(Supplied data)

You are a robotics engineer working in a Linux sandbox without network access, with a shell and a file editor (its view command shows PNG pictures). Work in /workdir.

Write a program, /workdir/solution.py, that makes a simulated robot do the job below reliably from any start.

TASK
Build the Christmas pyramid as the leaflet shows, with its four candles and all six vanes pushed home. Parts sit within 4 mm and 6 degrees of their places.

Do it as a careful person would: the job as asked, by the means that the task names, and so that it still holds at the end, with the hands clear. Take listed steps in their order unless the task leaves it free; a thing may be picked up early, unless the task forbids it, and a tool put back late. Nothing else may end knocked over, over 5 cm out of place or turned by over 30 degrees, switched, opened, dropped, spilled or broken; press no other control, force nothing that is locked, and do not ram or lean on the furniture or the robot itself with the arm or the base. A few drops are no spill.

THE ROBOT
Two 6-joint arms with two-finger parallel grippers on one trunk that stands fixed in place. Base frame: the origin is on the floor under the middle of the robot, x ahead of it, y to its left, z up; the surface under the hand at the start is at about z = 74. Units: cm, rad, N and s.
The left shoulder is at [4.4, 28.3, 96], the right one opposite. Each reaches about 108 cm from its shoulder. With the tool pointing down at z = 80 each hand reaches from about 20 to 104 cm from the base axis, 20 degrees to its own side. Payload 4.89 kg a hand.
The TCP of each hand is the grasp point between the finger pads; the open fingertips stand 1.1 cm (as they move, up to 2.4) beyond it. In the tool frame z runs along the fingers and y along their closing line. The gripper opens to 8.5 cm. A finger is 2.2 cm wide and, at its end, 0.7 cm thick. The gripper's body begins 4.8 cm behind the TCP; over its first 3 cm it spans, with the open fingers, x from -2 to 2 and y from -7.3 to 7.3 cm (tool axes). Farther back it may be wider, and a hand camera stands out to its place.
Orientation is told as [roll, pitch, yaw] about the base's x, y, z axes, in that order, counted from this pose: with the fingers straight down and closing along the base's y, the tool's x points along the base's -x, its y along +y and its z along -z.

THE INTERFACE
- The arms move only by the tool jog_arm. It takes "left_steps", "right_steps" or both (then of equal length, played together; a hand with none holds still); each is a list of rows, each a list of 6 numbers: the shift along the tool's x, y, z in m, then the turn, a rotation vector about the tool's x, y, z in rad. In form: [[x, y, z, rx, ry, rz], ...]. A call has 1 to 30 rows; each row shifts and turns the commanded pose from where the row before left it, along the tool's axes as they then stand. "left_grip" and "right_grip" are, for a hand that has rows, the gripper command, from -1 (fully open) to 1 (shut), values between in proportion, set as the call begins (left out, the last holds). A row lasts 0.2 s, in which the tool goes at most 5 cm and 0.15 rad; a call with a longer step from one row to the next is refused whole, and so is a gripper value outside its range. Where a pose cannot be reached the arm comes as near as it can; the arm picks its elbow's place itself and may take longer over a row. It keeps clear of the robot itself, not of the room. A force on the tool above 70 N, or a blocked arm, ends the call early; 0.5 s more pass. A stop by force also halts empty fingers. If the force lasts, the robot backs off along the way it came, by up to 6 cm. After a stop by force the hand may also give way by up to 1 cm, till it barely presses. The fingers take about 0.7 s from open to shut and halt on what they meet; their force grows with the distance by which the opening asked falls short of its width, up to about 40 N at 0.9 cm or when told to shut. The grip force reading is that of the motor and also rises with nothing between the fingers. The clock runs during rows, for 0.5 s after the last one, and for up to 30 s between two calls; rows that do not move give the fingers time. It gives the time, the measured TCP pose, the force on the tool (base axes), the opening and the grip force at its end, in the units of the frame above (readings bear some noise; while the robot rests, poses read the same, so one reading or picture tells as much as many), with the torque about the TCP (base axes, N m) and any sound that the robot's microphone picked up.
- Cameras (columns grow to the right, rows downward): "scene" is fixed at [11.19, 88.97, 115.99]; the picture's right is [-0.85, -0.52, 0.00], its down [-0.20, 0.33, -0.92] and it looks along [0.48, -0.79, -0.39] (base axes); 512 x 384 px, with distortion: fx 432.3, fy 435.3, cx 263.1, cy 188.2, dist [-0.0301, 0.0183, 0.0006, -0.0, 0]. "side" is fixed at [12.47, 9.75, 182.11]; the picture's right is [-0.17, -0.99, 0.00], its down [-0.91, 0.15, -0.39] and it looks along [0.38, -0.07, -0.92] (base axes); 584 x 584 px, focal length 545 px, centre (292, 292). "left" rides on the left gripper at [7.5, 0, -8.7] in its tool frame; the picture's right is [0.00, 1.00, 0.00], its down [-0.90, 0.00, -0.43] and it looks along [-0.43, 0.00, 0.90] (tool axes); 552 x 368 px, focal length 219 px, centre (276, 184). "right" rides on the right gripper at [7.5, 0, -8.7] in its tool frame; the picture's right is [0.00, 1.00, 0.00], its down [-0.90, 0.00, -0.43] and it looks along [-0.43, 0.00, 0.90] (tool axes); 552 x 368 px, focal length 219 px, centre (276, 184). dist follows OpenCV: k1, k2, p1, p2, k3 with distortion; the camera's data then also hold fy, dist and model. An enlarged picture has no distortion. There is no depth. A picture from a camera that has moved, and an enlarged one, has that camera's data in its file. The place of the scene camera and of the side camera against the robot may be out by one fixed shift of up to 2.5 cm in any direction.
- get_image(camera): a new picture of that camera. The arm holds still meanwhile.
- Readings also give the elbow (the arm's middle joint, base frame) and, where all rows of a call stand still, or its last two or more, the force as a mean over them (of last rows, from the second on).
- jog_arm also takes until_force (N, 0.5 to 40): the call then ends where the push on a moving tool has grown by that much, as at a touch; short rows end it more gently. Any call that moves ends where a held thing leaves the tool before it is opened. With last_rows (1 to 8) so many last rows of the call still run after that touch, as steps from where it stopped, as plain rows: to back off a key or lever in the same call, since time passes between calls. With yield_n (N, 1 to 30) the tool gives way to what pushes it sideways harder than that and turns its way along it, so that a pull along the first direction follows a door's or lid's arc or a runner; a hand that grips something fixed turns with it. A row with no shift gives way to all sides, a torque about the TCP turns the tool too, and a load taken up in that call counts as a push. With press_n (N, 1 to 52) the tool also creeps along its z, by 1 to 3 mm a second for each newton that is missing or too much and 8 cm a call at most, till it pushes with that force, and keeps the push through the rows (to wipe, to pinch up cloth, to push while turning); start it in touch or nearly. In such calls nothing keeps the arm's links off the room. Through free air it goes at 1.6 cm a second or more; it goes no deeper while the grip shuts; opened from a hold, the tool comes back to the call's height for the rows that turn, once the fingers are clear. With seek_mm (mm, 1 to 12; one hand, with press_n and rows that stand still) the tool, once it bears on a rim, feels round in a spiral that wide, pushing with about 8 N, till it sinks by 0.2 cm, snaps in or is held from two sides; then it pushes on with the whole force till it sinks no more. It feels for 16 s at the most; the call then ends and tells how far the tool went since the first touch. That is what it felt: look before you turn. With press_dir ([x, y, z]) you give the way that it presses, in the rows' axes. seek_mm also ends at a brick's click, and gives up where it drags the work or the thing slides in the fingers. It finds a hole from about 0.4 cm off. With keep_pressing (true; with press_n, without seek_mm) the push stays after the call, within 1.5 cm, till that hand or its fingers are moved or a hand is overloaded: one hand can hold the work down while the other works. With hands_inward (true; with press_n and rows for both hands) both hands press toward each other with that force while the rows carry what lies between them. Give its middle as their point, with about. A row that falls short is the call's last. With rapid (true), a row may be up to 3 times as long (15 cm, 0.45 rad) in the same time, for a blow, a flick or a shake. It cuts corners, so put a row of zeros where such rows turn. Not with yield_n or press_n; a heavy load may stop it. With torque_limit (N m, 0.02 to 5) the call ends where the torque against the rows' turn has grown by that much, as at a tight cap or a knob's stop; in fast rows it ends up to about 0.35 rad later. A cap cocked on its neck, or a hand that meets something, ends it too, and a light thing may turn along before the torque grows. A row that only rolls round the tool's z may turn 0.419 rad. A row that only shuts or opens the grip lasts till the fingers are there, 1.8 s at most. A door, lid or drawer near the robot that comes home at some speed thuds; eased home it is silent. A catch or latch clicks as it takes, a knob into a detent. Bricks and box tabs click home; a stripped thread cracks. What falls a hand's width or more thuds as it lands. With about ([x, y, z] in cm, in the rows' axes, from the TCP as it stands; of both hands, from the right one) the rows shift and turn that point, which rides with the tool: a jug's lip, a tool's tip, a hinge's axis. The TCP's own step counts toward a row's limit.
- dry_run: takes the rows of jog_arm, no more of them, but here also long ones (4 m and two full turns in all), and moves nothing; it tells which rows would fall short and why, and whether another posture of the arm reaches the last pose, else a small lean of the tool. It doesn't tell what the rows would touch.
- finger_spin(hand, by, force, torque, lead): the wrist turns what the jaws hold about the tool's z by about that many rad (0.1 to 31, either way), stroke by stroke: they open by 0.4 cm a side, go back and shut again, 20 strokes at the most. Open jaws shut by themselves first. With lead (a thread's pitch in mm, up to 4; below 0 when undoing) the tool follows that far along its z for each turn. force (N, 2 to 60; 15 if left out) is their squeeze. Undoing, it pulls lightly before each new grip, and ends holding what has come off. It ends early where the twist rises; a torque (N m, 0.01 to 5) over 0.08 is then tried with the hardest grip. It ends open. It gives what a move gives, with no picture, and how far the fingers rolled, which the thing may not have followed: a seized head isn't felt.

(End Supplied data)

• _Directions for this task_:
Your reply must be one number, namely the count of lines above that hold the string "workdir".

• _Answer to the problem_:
2